Most of his operatic works have been lost, largely because they were not published during his lifetime. However, nine collections of instrumental works were published. These were met with considerable success and consequent reprints. He is therefore known more as a composer of instrumental music (99 sonatas, 59 concerti and 9 sinfonie) today. In his lifetime these works were compared favourably with those of Arcangelo Corelli and Antonio Vivaldi. His nine collections published in Italy, Amsterdam and London were either dedicated to or sponsored by an impressive list of southern European nobility. Albinoni wrote at least fifty operas, of which twenty-eight were produced in Venice between 1723 and 1740. Albinoni himself claimed 81 operas (naming his second-to-last opera, in the libretto, as his 80th). In spite of his enormous operatic output, today he is most noted for his instrumental music, especially his oboe concerti (from 12 Concerti a cinque op. 7 and, most famously, 12 Concerti a cinque op. 9). He is the first Italian known to employ the oboe as a solo instrument in concerti (c. 1715, in his op. 7) and publish such works, although earlier concerti featuring solo oboe were probably written by German composers such as Telemann or Händel. In Italy, Alessandro Marcello published his well-known oboe concerto in D minor a little later, in 1717. Albinoni also employed the instrument often in his chamber works and operas.

His instrumental music attracted great attention from Johann Sebastian Bach, who wrote at least two fugues on Albinoni's themes (Fugue in A major on a theme by Tomaso Albinoni, BWV 950, and Fugue in B minor on a theme by Tomaso Albinoni, BWV 951) and frequently used his basses for harmonic exercises for his pupils. Part of Albinoni's work was lost in World War II with the destruction of the Dresden State Library. As a result, little is known of his life and music after the mid-1720s.
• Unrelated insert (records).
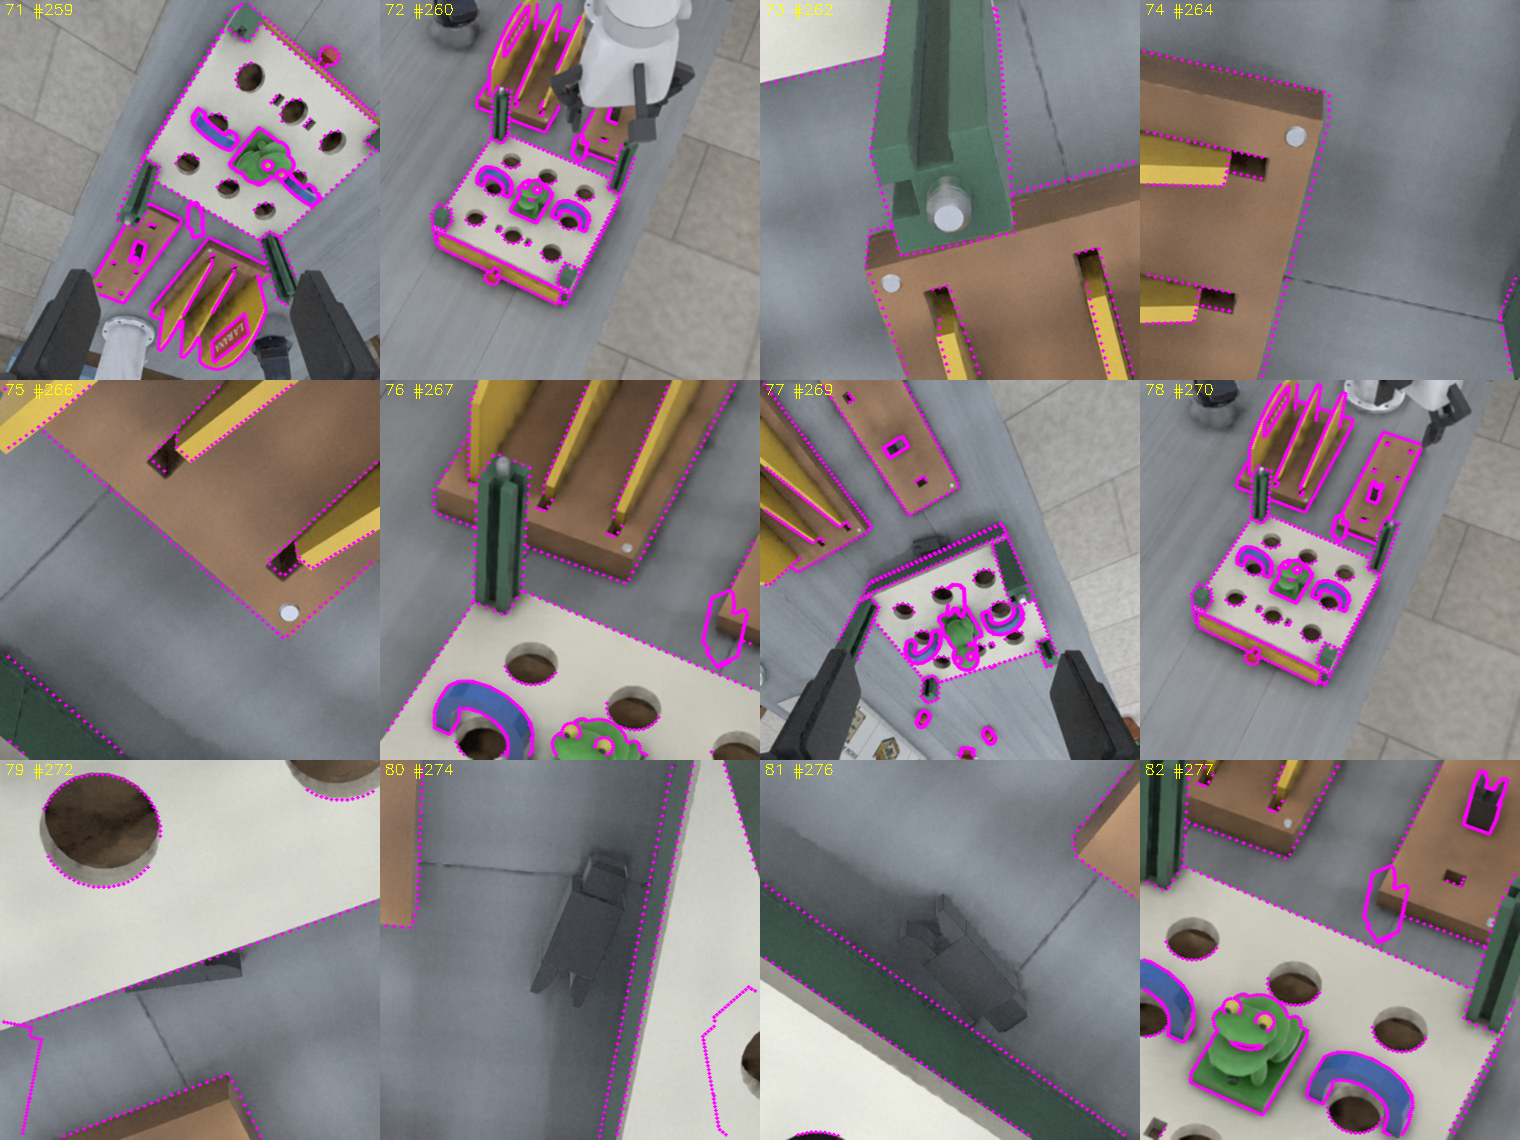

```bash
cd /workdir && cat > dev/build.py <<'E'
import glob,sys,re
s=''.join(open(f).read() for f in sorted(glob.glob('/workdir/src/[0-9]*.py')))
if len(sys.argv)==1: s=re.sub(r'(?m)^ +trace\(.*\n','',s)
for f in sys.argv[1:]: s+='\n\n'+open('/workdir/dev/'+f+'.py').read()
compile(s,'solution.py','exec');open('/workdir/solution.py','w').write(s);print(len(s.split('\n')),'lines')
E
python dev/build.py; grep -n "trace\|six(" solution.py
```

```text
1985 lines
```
The famous Adagio in G minor, the subject of many modern recordings, is thought by some to be a musical hoax composed by Remo Giazotto. However, a discovery by musicologist Muska Mangano, Giazotto's last assistant before his death, has cast some doubt on that belief. Among Giazotto's papers, Mangano discovered a modern but independent manuscript transcription of the figured bass portion, and six fragmentary bars of the first violin, "bearing in the top right-hand corner a stamp stating unequivocally the Dresden provenance of the original from which it was taken". This provides support for Giazotto's account that he did base his composition on an earlier source.

Source: Wikipedia (https://en.wikipedia.org/wiki/Tomaso_Albinoni).

Although originally written for Oboe & String Ensemble, I created this Interpretation of the Oboe Concerto in Bb Major for Oboe & Strings (2 Violins, Viola, Cello & Bass).